The Indian Trail property is located in the heart of the Cape May Corridor, a major migratory stopover area for migrating birds, and consists of nearly continuous wetlands and upland forests representing a large portion of Cape May Peninsula’s last remaining intact habitats. The project area is located within the Indian Trail Swamp Important Bird Area, an area recognized by the IBBA Program for its ability to provide essential habitat for many species of birds. This program has identified 122 sites throughout the state based on scientific criteria. The project area also overlays two Natural Heritage Priority Sites, the Cape May Corridor Macrosite and the Indian Trail Swamp Site. Designated by NJ DEP, these are the state’s MOST significant natural areas determined through a review of a comprehensive inventory of rare plant and animal species and representative ecological communities.

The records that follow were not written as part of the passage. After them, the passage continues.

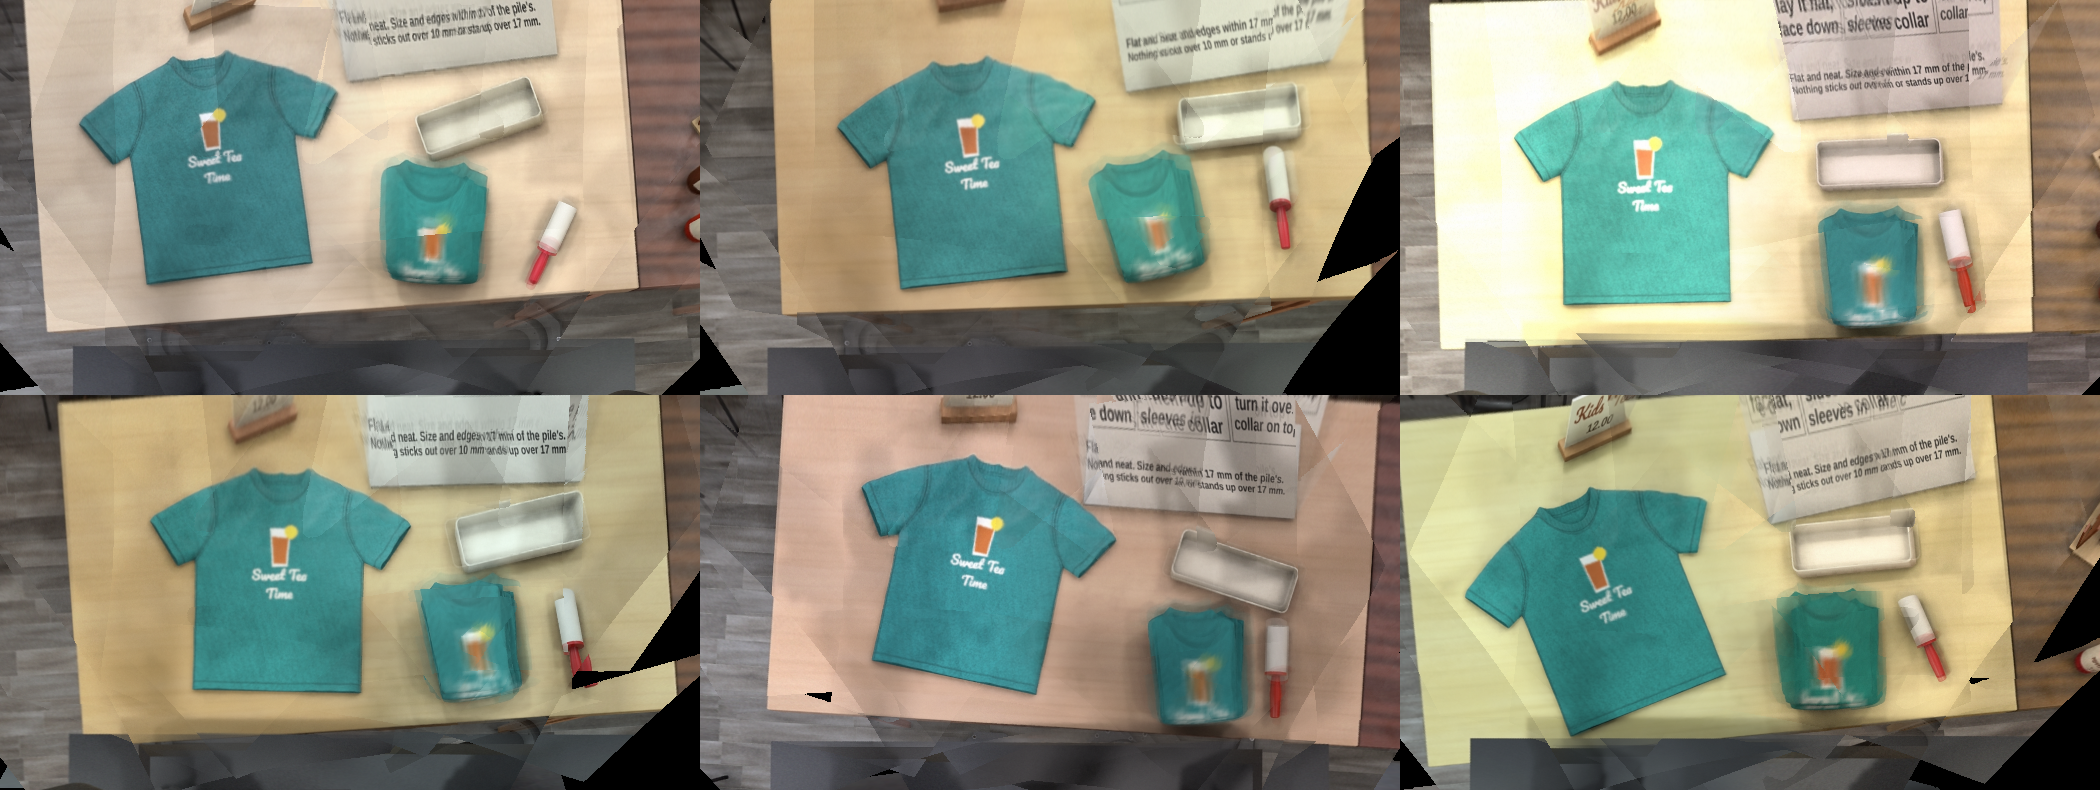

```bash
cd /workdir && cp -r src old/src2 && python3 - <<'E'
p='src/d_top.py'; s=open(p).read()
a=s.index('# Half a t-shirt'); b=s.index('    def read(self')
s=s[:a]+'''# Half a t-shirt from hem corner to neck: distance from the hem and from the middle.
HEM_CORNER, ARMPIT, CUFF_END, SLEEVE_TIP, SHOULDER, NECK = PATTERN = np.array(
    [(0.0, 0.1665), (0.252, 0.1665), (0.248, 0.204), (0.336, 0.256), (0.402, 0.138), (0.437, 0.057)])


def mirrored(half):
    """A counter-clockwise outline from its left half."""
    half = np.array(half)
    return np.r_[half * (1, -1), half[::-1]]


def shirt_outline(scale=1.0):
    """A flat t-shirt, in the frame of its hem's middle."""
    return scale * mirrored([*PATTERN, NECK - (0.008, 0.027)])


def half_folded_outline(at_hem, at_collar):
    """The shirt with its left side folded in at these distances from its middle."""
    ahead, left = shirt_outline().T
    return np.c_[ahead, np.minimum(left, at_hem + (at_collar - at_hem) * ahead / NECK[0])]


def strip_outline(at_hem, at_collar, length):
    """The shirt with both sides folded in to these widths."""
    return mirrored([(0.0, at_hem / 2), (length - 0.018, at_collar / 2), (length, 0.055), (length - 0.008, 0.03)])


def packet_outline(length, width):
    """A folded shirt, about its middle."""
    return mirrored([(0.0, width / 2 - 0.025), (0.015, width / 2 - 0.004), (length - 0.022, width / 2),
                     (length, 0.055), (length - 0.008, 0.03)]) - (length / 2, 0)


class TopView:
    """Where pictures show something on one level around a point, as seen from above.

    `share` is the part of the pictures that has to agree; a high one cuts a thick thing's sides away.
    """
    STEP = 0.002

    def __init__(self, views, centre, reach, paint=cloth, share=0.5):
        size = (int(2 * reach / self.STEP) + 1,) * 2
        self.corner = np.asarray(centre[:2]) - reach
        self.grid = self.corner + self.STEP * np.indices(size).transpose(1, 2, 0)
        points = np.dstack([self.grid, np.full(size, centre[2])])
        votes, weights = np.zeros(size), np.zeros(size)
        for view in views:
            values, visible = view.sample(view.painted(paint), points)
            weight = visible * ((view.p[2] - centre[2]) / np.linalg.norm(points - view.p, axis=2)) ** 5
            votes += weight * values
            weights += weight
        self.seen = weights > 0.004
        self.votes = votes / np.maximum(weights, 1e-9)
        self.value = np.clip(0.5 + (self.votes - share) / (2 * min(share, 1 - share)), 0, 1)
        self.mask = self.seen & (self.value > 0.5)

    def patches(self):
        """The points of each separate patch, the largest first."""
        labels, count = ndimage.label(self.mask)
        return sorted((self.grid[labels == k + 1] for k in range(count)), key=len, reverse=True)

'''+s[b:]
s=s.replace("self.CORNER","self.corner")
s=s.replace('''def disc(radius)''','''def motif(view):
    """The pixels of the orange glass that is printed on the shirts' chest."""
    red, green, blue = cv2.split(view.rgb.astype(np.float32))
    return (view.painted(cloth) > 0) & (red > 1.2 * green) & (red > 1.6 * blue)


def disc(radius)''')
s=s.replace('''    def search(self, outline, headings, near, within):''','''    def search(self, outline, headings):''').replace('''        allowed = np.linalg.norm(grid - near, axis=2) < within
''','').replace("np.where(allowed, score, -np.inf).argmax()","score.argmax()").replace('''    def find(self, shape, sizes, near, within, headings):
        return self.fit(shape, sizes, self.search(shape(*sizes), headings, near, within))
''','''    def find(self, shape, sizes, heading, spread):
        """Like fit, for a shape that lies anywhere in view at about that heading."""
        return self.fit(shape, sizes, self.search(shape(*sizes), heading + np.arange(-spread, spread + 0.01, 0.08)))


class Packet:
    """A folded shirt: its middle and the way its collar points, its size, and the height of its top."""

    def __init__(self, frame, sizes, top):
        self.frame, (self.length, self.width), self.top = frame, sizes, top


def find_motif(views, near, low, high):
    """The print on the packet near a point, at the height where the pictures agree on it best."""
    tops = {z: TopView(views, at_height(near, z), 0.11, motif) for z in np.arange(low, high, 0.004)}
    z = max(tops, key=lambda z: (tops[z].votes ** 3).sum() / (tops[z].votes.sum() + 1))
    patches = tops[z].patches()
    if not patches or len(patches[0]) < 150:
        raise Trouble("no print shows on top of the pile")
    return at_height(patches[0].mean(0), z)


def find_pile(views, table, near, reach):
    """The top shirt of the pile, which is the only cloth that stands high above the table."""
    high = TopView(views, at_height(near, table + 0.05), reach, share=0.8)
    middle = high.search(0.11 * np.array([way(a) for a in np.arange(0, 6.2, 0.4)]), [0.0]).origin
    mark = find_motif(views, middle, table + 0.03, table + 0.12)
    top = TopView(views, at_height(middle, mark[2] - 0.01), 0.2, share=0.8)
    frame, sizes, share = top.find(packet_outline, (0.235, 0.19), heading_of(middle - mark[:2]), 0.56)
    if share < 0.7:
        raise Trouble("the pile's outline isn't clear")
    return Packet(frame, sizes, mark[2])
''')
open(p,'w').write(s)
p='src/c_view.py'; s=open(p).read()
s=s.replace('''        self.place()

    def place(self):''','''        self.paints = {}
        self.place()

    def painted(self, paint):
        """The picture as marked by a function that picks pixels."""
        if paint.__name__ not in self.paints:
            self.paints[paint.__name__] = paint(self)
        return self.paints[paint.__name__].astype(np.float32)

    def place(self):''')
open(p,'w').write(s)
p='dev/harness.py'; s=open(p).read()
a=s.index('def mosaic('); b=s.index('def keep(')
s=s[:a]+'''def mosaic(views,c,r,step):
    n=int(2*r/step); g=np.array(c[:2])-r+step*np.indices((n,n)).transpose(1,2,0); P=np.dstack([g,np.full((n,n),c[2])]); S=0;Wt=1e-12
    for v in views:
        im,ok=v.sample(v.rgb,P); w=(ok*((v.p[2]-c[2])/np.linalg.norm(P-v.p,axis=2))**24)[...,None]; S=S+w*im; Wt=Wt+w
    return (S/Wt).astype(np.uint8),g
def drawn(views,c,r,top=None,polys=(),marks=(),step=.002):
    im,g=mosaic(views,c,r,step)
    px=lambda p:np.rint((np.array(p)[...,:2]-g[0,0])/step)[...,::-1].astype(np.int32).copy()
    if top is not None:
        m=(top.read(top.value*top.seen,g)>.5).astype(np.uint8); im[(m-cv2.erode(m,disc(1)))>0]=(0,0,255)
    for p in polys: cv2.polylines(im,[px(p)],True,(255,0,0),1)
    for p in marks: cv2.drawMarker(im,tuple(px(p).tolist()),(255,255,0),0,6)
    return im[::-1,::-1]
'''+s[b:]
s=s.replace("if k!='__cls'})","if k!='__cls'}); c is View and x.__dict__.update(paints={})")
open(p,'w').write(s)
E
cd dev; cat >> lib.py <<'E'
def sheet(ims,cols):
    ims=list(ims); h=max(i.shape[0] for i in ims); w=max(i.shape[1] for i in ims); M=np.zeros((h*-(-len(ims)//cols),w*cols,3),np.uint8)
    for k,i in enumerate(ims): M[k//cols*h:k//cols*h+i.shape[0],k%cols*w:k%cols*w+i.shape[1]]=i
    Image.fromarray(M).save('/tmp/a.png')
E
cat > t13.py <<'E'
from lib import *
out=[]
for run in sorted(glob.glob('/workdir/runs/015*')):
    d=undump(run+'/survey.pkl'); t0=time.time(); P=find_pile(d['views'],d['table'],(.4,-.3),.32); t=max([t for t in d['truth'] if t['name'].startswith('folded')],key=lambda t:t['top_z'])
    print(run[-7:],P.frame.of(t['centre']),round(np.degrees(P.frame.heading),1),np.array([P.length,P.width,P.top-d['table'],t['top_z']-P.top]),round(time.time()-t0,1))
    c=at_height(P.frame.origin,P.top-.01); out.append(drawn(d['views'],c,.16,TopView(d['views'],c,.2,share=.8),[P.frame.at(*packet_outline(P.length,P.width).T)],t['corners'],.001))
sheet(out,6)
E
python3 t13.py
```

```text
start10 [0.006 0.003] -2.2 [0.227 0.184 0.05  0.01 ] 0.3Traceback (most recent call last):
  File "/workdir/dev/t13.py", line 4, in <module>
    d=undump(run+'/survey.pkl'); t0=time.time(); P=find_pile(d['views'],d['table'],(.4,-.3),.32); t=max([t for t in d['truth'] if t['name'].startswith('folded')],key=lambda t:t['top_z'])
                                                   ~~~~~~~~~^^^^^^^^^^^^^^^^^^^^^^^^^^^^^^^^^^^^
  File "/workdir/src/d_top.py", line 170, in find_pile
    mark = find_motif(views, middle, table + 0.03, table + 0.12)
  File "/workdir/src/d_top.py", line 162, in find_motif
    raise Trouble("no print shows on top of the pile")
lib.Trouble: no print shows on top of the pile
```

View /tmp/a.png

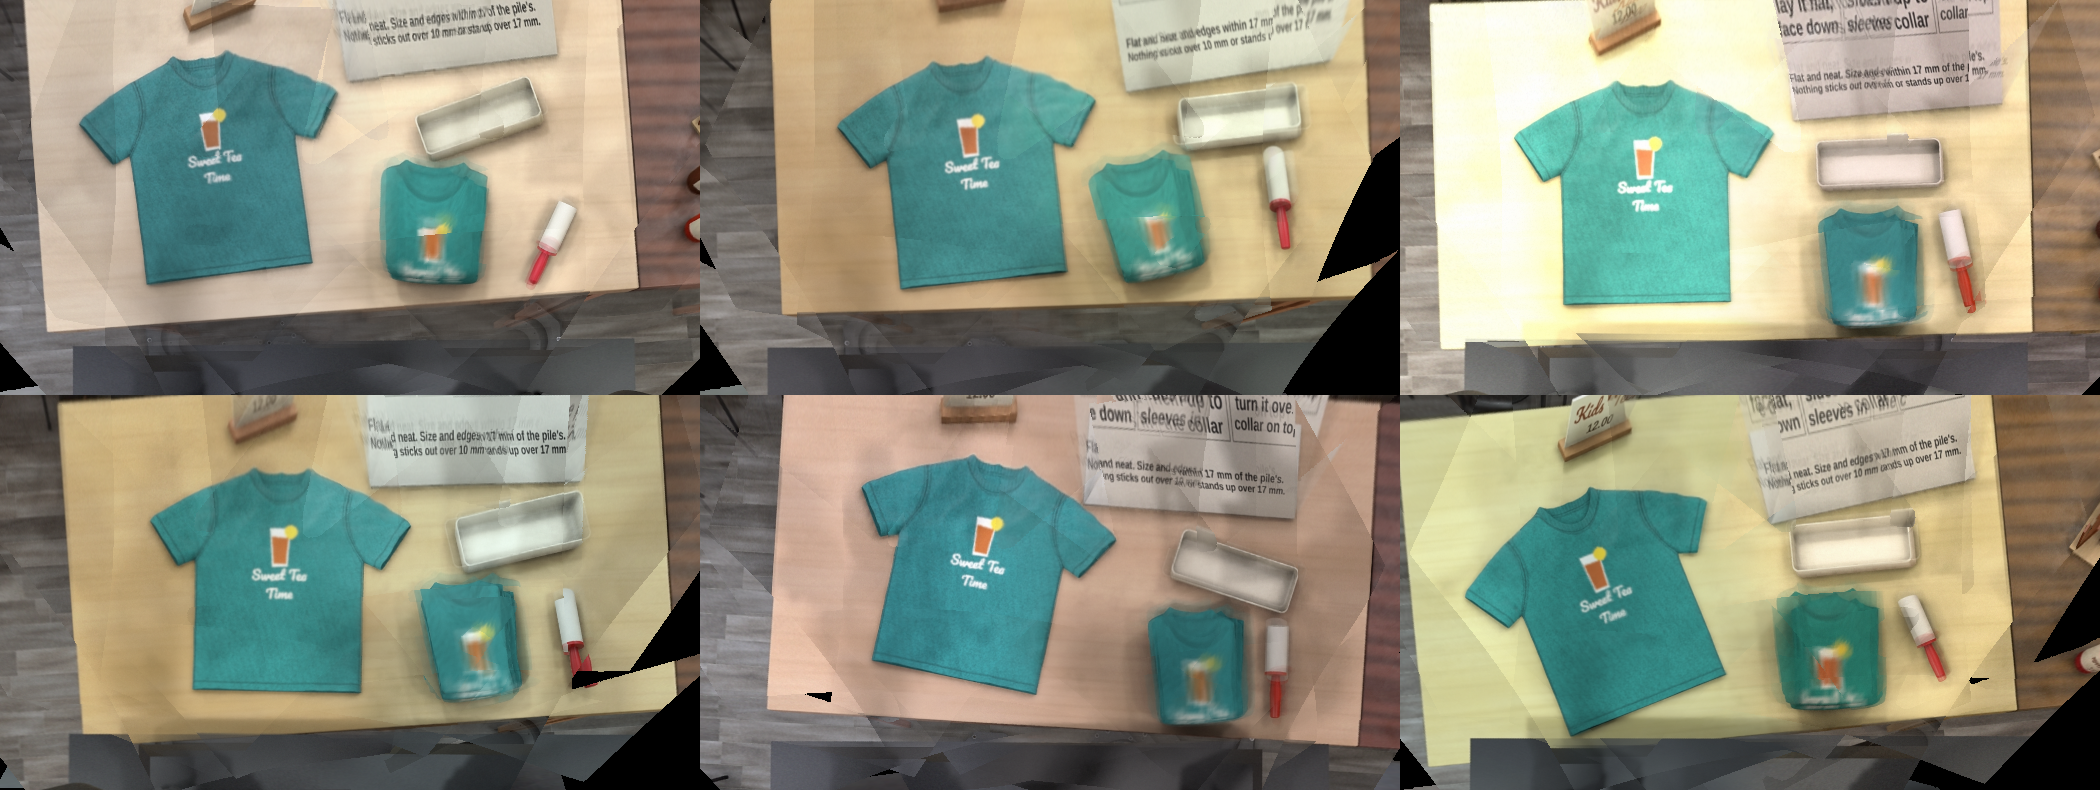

The site is also partially within and adjacent to the US Fish and Wildlife Service’s (USFWS) Cape May National Wildlife Refuge and The Nature Conservancy’s Indian Trail Swamp Project Area, and is highly valued by NJ Department of Environmental Protection’s (NJDEP) Landscape Project. The Landscape Project identifies the forest and forested wetland patches that contain the proposed project area as Rank 4 out of 5 due to numerous occurrences of state-endangered and state-threatened species such as Tiger Salamander, Cope’s Gray Treefrog and Barred Owl. The site also contains the headwaters and upper watersheds of Dias Creek and Green Creek and supports excellent examples of rare Cape May lowland swamp and coastal plain pond communities.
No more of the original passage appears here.